Franco officially discussed the project later in 1962, stating in an interview in Radiocinema magazine that he had signed on for four French co-productions. A few days after the interview, actors Hugo Blanco, Howard Vernon, and Georges Rollin would join the cast. Filming began on November 12, 1962, primarily in Northern Spain, in the provinces of Navarre, Huesca and Guipuzcoa. The film was shot under a French title: L'étrange Baron von Klaus. Filming continued into early 1963.

Daniel J. White arrived within the first two months of 1963 to compose the score for the film. The opening credits sequence features the composer's hands being filmed. It was the first collaboration between White and Franco, with White scoring several of Franco's future productions.

==Release==
The Sadistic Baron von Klaus had a private screening at the Cine Club Universitario in Salamanca, Spain in March 1963. In France, it was released on September 13, 1963, as Le Sadique Baron von Klaus. The film was released throughout Spain in October 1963 in Jaén and Valencia, Barcelona on January 27, 1964, and Almería on January 30, 1964.

The Spanish presentation of the film removed the scenes involving Sadomasochism with actress Gogó Rojo, while the French and Belgian theatrical releases maintained them. In the French screenings, the silent prologue and opening murder are missing.

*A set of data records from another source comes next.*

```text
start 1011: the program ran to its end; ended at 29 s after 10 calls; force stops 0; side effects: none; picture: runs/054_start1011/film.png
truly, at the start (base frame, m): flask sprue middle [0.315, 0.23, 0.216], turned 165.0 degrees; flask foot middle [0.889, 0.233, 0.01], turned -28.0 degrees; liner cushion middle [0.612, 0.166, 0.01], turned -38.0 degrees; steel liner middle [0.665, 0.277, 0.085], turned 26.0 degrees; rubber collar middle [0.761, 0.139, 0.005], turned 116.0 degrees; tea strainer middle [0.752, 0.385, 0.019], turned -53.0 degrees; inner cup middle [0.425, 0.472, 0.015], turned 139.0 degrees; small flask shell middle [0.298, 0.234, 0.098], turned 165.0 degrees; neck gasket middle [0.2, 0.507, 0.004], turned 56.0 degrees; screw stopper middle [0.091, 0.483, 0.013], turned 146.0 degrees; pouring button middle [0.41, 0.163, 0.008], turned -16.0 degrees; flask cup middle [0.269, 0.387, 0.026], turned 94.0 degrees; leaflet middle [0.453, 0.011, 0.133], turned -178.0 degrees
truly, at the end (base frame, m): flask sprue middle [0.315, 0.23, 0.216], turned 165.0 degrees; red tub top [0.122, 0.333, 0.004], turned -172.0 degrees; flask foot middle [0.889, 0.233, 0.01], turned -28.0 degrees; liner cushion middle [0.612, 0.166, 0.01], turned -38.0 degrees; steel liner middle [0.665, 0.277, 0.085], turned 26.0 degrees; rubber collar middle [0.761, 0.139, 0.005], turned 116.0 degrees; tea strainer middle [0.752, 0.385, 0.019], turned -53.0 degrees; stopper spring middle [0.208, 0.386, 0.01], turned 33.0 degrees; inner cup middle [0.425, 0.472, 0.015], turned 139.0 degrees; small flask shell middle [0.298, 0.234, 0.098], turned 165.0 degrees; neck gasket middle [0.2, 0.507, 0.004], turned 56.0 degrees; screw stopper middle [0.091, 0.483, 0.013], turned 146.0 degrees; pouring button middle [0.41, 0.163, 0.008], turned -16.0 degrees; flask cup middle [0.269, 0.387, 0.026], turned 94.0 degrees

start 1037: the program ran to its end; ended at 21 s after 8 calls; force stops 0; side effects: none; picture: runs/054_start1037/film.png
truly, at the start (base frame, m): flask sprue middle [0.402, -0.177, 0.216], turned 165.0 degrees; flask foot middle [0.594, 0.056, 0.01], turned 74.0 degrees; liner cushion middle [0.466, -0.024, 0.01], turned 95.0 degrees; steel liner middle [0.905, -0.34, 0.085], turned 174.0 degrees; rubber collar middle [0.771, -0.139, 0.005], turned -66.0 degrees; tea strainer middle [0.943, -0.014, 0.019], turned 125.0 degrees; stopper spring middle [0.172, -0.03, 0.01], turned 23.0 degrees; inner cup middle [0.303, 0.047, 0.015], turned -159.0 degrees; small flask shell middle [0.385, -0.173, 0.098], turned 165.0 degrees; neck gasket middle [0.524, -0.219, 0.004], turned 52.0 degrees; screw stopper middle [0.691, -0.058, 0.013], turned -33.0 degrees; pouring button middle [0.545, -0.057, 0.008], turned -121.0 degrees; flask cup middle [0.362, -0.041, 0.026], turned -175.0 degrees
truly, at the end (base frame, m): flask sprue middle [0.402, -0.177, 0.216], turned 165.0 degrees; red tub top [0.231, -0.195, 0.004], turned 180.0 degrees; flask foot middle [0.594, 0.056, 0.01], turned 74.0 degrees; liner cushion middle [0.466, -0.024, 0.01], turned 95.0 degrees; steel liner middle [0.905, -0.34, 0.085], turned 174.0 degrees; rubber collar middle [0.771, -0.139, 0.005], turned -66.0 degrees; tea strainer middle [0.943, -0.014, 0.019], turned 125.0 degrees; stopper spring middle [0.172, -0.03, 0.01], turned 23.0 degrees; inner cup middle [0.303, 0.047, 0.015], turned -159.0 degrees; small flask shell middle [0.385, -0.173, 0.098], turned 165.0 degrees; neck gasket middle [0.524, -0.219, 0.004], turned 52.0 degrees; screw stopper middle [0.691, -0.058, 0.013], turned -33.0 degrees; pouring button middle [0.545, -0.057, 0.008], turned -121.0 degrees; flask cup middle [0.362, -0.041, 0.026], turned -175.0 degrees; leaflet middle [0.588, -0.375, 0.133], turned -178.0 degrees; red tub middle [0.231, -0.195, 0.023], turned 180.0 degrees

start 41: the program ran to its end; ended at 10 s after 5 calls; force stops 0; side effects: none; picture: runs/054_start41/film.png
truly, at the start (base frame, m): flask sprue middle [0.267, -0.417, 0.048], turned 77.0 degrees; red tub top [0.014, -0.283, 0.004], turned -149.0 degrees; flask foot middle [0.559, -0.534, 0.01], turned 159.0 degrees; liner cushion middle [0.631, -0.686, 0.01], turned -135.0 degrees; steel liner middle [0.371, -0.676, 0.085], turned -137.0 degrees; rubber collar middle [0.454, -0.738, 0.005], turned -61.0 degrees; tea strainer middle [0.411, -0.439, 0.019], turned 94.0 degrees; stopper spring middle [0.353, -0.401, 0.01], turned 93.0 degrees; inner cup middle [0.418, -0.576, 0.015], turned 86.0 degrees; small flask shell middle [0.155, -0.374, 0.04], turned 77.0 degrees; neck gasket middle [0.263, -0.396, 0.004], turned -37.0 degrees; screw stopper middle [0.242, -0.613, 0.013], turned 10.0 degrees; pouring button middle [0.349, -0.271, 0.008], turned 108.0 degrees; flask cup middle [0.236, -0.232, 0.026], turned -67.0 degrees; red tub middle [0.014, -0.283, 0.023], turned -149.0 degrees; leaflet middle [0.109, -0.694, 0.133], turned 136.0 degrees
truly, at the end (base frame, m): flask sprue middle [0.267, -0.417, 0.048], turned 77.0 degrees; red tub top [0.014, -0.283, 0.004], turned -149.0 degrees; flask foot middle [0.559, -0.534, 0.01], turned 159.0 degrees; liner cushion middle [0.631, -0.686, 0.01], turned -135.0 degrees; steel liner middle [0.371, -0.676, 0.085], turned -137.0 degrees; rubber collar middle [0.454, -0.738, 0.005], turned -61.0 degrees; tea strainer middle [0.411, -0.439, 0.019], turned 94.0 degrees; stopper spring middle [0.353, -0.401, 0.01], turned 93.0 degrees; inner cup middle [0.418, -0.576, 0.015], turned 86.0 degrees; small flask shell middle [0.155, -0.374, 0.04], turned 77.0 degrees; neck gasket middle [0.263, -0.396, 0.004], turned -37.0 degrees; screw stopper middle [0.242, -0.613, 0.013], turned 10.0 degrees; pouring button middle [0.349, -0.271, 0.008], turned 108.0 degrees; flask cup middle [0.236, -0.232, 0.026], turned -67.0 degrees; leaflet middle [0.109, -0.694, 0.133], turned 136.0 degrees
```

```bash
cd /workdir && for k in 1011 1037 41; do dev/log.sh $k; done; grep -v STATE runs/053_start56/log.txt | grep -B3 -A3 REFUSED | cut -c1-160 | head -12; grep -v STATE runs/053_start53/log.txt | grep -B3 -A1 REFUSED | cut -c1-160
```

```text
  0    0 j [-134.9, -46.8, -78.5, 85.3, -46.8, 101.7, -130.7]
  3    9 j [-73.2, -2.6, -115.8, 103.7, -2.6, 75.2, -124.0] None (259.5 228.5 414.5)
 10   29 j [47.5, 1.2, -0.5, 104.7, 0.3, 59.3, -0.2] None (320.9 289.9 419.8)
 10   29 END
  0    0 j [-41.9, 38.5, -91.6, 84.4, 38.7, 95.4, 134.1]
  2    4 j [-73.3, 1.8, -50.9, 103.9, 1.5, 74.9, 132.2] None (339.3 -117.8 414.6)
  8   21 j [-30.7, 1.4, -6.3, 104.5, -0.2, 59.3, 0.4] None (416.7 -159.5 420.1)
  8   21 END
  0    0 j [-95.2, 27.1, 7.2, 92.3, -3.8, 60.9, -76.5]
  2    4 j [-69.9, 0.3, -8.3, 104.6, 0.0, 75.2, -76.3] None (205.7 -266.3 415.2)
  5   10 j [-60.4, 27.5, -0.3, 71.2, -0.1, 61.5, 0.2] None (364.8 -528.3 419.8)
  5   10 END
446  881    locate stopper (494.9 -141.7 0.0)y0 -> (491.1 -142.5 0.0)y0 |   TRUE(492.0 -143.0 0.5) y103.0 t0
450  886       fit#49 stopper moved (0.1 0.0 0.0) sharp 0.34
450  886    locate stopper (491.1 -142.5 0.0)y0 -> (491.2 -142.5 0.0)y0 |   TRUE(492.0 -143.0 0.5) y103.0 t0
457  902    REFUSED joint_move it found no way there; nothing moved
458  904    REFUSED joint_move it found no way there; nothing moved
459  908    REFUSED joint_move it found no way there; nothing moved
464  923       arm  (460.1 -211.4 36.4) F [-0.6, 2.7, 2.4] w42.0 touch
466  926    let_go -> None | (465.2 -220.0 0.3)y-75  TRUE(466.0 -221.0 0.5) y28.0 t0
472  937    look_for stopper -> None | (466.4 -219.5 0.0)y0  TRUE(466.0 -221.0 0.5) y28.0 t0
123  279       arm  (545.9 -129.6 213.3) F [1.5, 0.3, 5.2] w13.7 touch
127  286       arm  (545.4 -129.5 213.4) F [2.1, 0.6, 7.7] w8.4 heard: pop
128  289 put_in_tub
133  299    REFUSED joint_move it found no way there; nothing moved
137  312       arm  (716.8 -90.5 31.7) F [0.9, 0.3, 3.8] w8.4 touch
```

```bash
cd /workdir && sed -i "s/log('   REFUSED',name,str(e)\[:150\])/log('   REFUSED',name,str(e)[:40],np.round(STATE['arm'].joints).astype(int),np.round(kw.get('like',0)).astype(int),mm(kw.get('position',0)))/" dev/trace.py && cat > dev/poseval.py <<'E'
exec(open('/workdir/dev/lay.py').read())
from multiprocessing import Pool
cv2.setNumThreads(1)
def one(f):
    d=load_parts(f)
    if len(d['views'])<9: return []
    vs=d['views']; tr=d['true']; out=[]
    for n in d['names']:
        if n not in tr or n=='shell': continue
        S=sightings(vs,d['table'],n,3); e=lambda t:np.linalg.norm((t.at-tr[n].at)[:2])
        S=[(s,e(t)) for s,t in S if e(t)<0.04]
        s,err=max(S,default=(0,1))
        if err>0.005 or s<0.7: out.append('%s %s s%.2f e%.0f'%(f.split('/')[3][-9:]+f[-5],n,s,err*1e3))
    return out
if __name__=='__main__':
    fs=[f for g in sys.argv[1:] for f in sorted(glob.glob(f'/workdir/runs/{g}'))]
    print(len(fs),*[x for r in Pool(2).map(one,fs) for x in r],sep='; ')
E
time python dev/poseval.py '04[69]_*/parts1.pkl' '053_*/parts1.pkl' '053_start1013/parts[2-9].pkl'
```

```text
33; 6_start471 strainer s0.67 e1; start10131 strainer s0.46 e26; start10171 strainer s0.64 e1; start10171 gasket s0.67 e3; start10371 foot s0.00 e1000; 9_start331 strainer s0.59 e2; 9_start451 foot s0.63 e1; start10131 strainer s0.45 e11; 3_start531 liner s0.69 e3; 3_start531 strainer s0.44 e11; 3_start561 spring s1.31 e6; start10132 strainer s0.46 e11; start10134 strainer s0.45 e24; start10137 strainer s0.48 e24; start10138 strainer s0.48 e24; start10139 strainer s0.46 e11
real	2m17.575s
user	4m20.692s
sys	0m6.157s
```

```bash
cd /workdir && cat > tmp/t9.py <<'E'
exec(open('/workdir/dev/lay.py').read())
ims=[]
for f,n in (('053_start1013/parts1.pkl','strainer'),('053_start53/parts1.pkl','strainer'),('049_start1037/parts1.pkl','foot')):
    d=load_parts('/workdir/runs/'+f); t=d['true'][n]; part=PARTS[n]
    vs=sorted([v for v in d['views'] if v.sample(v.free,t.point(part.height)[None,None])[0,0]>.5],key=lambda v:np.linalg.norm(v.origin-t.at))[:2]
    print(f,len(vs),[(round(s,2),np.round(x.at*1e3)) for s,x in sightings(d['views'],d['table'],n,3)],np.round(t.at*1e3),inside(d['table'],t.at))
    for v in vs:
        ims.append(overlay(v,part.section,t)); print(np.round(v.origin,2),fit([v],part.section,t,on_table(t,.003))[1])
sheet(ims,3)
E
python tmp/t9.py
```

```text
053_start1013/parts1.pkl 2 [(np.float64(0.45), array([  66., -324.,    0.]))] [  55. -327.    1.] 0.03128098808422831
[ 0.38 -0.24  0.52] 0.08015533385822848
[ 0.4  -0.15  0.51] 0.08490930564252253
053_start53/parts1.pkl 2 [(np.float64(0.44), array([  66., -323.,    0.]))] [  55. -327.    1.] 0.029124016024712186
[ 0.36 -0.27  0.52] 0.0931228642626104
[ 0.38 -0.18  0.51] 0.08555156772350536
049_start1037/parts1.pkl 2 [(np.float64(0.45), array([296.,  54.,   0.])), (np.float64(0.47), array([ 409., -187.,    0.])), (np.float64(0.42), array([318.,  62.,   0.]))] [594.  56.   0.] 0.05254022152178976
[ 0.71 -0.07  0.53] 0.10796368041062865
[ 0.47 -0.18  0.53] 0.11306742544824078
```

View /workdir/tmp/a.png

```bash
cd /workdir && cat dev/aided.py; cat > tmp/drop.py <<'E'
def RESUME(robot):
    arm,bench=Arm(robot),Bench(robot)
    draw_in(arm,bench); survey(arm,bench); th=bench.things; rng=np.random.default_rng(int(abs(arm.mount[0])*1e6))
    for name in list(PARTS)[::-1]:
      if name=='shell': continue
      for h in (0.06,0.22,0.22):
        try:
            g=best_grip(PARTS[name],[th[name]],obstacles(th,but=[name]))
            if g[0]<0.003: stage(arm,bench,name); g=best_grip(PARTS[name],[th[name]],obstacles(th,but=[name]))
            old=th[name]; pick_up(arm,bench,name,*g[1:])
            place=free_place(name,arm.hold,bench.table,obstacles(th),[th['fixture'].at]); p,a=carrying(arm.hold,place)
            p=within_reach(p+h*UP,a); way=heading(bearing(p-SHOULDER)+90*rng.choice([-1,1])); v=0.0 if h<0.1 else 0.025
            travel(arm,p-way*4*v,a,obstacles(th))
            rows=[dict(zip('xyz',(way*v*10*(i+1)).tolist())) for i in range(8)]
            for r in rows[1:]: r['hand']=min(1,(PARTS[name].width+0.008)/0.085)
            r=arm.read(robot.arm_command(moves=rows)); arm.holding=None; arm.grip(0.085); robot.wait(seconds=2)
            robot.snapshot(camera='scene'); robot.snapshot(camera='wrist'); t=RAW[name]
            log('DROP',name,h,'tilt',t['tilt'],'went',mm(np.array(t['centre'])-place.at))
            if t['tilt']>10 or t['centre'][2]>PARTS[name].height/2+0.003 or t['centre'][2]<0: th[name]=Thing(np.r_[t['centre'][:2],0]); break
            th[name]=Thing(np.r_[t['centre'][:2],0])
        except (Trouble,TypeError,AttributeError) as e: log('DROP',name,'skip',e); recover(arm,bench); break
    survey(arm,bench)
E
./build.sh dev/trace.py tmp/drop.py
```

The film was distributed by Hispamex Films in Madrid. The film was exported to other countries such as Italy and Venezuela but failed to receive the financial success of his previous film The Awful Dr. Orloff (1962). It was released in English home video as The Sadistic Baron von Klaus.

==Reception==
In Spain, Ruiz Burton, the critic of Cine en 7 dias said the film lowered his confidence in Jesús Franco as a filmmaker, as previously he offered the audience "something", stating he felt the script was absurdly made and the direction was no different. A review in the French film magazine Cahiers du Cinéma described the film as frustrating and not even worthy of his previous film The Awful Dr. Orloff, writing that Franco failed to create atmosphere, sketch characters or tell a story.